Он беспечно засмеялся — пустяки же.
Она улыбнулась. Улыбка была и насмешлива и по-матерински покровительственна. Она знала, что в его характере немало мальчишеского. Оно проявлялось помимо его воли — стоило ему ослабить за собою контроль. Он не мог, например, пройти равнодушно мимо комка бумаги или пустой консервной банки — непременно поддаст ногою, как футбольный мяч.
Вера была наблюдательна. Она давно поняла, что не вызывает у него интереса. И все же на что-то надеялась. Пожалуй, в обеспечение этой надежды была положена мысль, что мужчину надобно завоевывать исподволь, незаметно; надобно, чтобы он привык к твоему присутствию, надобно стать для него необходимой, и тогда все образуется само собой. Сегодняшняя вечеринка, ее в ней участие тоже немало значат.
В прихожей задребезжал звонок.
— Вера, пойдемте встречать гостей. Вы ведь сегодня хозяйка.
Первым явился Ибрагим.
Он обвел взглядом комнату: два окна без занавесок, желтые обои, в простенке шкаф с книгами, над письменным столом — портрет Дзержинского и черная тарелка репродуктора. У стены — железная солдатская кровать, застланная серым байковым одеялом, тумбочка, диван, жесткие, казенного образца стулья.
— Жилище спартанца, — резюмировал Ибрагим.
Когда на минуту остались вдвоем, сказал, оглядывая накрытый стол:
— Конечно, спартанцы тоже люди. Не зря во Франции говорят: шерше ля фам — ищите женщину. А тут и искать не надо. Кстати, эта Вера...
— Можешь не продолжать, — перебил Михаил, — мне ясна твоя подспудная мысль, и будь она справедлива, мне давно пришлось бы либо жениться, либо съехать с квартиры. Я же, как видишь, холост и менять место жительства не собираюсь. Ты попал пальцем точно в самое небо.

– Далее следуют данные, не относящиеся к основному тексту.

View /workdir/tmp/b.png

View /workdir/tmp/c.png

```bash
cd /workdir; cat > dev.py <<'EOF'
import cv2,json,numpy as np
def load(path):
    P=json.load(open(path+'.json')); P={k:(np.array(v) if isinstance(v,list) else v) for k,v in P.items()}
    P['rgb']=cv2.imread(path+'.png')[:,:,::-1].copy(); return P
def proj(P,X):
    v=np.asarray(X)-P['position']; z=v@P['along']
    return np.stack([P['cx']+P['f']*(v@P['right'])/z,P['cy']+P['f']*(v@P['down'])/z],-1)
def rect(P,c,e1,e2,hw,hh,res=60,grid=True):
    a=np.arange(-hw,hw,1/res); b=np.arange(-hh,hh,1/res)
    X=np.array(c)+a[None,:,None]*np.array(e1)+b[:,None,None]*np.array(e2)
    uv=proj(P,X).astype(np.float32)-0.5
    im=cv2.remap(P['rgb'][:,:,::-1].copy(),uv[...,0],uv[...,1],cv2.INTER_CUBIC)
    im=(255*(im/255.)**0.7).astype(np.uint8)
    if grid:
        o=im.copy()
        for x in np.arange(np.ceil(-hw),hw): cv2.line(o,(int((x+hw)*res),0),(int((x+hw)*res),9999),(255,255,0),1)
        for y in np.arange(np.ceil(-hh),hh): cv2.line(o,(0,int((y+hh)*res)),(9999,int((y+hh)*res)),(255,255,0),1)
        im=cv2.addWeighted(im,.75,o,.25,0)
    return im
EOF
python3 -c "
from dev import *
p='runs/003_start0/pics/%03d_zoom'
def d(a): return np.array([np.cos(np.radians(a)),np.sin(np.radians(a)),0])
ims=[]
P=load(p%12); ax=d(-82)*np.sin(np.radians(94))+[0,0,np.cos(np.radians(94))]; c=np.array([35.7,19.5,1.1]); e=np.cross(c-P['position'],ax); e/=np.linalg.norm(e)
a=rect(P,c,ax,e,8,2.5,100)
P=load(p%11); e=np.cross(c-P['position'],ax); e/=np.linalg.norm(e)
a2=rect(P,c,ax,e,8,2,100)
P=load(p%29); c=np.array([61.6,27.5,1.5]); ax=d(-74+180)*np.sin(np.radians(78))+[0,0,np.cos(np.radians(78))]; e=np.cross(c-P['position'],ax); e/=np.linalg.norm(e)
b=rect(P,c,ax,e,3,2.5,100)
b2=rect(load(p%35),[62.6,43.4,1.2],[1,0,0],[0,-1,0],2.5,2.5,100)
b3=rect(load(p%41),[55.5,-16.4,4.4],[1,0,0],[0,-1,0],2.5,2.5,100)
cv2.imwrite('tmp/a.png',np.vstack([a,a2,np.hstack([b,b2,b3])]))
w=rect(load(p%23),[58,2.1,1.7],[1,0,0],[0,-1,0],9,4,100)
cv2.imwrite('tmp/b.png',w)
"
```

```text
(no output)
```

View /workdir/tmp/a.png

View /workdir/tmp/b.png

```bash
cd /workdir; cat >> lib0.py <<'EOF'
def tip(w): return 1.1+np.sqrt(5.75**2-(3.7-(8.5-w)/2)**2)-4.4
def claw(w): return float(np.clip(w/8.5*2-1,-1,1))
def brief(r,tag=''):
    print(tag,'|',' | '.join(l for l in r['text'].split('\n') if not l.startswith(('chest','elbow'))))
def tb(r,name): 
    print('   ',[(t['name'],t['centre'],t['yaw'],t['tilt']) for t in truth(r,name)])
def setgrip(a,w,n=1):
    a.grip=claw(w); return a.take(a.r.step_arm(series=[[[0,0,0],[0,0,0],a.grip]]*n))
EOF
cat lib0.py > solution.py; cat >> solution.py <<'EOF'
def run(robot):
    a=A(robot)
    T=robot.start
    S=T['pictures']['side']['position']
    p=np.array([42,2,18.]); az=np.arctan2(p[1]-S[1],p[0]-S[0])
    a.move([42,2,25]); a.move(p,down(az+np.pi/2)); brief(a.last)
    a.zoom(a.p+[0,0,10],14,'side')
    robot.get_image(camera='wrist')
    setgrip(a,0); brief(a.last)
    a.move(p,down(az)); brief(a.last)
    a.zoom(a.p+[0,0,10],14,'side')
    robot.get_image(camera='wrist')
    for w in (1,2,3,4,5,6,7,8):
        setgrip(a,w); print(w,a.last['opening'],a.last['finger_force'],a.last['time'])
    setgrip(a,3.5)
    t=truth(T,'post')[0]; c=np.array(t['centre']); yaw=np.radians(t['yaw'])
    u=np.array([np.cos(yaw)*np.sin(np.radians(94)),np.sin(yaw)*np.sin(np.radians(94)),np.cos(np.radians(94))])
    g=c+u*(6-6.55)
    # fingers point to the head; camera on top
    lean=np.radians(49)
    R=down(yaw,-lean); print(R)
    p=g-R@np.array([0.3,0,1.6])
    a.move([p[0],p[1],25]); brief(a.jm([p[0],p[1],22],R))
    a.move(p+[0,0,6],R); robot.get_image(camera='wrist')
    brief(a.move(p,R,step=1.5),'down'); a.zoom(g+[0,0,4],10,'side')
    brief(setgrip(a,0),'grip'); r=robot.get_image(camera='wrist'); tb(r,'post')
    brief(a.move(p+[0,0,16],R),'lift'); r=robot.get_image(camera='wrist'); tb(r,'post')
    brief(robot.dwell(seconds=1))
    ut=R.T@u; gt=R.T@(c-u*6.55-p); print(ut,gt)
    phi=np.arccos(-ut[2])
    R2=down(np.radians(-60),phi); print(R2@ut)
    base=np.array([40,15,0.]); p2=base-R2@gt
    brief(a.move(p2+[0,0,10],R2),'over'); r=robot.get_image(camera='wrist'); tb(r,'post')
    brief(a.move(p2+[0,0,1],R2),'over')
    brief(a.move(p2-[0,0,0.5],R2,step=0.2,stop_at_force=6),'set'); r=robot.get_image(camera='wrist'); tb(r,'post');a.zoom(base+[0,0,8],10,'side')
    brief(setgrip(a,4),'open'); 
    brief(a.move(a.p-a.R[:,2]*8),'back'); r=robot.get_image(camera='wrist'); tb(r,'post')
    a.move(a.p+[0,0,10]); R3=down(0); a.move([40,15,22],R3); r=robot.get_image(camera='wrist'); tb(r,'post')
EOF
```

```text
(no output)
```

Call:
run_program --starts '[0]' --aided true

— Платоническая привязанность?
— Добрососедские отношения.
— Пижон.
Ибрагим вышел и тотчас вернулся с портфелем. Вывалил на диван бутылку вина и десяток крупных золотистых лимонов.
— Ну, Ибрушка, ты чародей! — вскричал Михаил, жадно вдыхая цитрусовый аромат. Подарок был царский. В Москве в те времена цитрусами не торговали. — Слушай, нам хватит половины, верно?
— Само собой, не обедать же ими.
Михаил сгреб пяток лимонов, постучался к Воскресенским.
— Вот, — сказал он, вручая пахучие плоды изумленной и сконфуженной супруге агронома, — возьмите детишкам. Друг из Баку привез.
Сегодня ему хотелось быть для окружающих источником радости — этаким октябрьским Дедом Морозом.